Taking a break at Pine City

      We continued on the one-way Queen Valley Road, which brought us to the trailhead of Wall Street Mine Trail. We hiked to the old mine site and learned about the feuds for water rights. Apparently, a guy shot and killed another guy arguing over water rights. After serving his prison term for murder, the shooter returned to the site and erected a monument commemorating his shooting of his enemy. Talk about toxic masculinity. 
Some not-so-hidden history from the old mine

    Along the way, we met an Aussie who is biking across North America. He had already been to Alaska. He specifically mentioned Fairbanks and Juneau. (Read the following with an Australian accent.) “I picked berries they-ah.
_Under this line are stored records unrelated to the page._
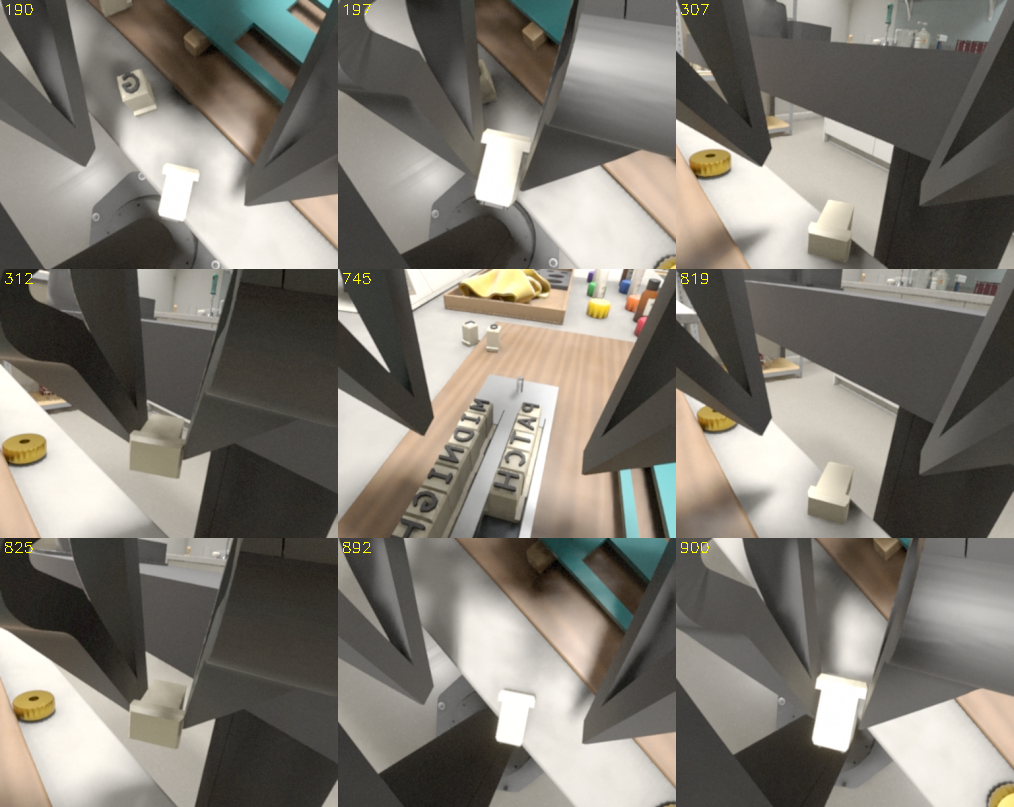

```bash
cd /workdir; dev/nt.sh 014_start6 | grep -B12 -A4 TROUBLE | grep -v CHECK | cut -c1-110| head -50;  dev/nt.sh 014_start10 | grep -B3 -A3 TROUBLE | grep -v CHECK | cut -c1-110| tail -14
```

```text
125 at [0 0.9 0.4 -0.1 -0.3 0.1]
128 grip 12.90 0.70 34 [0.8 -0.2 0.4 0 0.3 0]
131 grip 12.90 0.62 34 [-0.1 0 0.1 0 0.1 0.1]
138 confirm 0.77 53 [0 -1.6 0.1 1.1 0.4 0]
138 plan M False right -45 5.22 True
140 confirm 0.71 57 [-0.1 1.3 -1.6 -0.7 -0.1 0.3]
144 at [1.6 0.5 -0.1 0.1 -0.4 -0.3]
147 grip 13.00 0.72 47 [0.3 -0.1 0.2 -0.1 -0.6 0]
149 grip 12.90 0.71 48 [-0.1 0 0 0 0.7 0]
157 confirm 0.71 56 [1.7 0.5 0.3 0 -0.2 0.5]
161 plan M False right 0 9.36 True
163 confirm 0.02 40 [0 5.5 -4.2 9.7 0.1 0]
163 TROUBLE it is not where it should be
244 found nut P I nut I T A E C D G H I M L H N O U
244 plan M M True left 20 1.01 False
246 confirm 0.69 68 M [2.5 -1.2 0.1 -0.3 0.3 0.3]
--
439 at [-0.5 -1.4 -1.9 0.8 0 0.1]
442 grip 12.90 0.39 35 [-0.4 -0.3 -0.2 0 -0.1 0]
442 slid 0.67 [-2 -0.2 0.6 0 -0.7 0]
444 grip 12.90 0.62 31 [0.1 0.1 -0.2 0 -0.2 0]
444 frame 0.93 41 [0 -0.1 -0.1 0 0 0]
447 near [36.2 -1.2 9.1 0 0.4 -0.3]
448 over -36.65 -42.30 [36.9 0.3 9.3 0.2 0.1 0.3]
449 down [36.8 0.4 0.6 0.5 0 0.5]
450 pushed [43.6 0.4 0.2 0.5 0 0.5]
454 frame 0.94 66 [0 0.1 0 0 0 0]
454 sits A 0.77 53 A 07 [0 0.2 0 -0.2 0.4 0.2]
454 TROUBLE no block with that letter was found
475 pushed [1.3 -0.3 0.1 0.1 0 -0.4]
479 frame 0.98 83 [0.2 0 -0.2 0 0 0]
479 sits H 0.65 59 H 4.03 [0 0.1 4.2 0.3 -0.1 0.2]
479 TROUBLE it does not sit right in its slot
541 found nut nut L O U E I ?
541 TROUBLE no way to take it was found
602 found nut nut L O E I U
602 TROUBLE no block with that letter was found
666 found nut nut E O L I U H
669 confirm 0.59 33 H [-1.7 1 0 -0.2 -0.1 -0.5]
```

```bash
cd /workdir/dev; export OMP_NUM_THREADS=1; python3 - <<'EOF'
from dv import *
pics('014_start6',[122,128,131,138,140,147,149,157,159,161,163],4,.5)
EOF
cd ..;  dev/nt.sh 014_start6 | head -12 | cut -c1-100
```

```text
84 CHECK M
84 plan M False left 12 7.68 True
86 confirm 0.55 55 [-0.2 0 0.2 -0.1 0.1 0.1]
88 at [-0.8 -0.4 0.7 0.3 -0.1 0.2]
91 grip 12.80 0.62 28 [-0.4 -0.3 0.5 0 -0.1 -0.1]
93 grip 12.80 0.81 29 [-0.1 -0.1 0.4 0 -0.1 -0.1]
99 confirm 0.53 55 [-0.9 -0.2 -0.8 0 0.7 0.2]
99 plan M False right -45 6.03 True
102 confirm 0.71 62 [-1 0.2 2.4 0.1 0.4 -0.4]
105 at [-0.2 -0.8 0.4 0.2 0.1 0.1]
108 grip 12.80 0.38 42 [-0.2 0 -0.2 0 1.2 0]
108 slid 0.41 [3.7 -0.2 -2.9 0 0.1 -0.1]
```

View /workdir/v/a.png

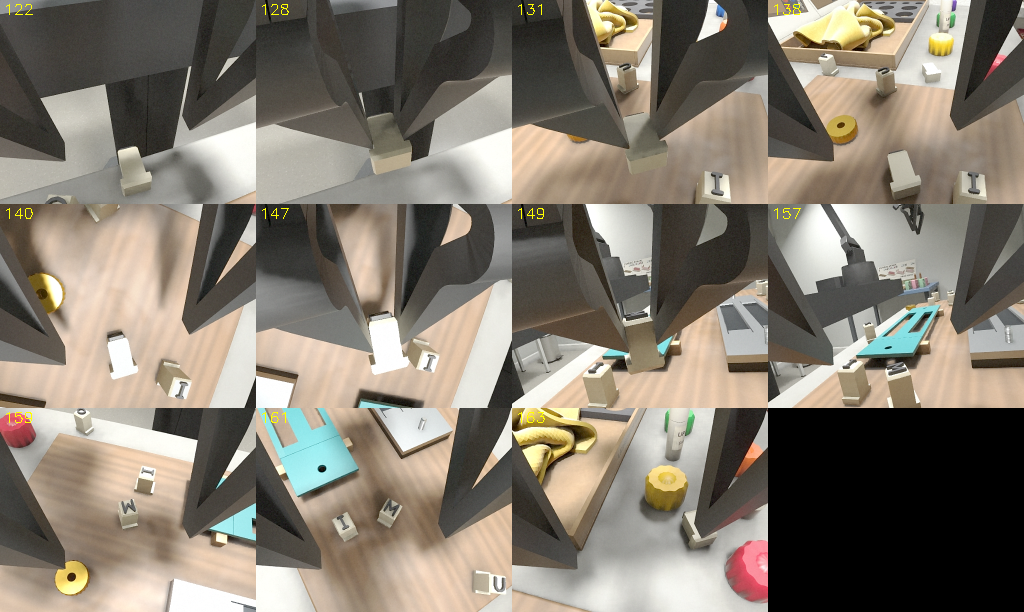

And ate salmon from a jah.” This guy (we didn’t get his name) is traveling by bicycle, and his girlfriend is traveling alongside by van. She works remotely, and the two of them rendezvous now and then. After chatting with the Aussie and hiking to Wall Street Mine, we rode our bikes back to the campground via Bighorn Pass Road. This area is home to bighorn sheep, but we did not see any. 
A good place to rest from biking and hiking

     That night, we enjoyed another beautiful night sky with a campfire this time. The next day, we tried riding the Geology Tour Road, an unpaved road for four-wheel-drive vehicles. Unfortunately, it was too sandy and washboardy for our hybrid bikes. We turned around after two miles of a downhill slope and had to climb our way back out. It was good gear training.

     When we returned to camp, we hopped into the van and rode to Hidden Valley and Barker Dam Trails. We hiked them, and then we rode to the Cholla (pronounced choy-ya) Cactus Garden.* On our way back to the campground, we stopped at Skull Rock and watched the sunset. Back at camp, we enjoyed another fire and the beautiful night sky. 
Cholla has become my favorite cactus.




     We had been looking forward to this part of our trip for a long time, and Joshua Tree didn't disappoint us. No wonder many of my friends list this park as one of their favorites. Many others have it on their bucket lists.
Skull Rock is the most popular attraction at Joshua Tree.

*Since this day, I have learned there are many types of cholla cacti. I think most of these are called Teddy Bear Cholla because of their fuzzy covering.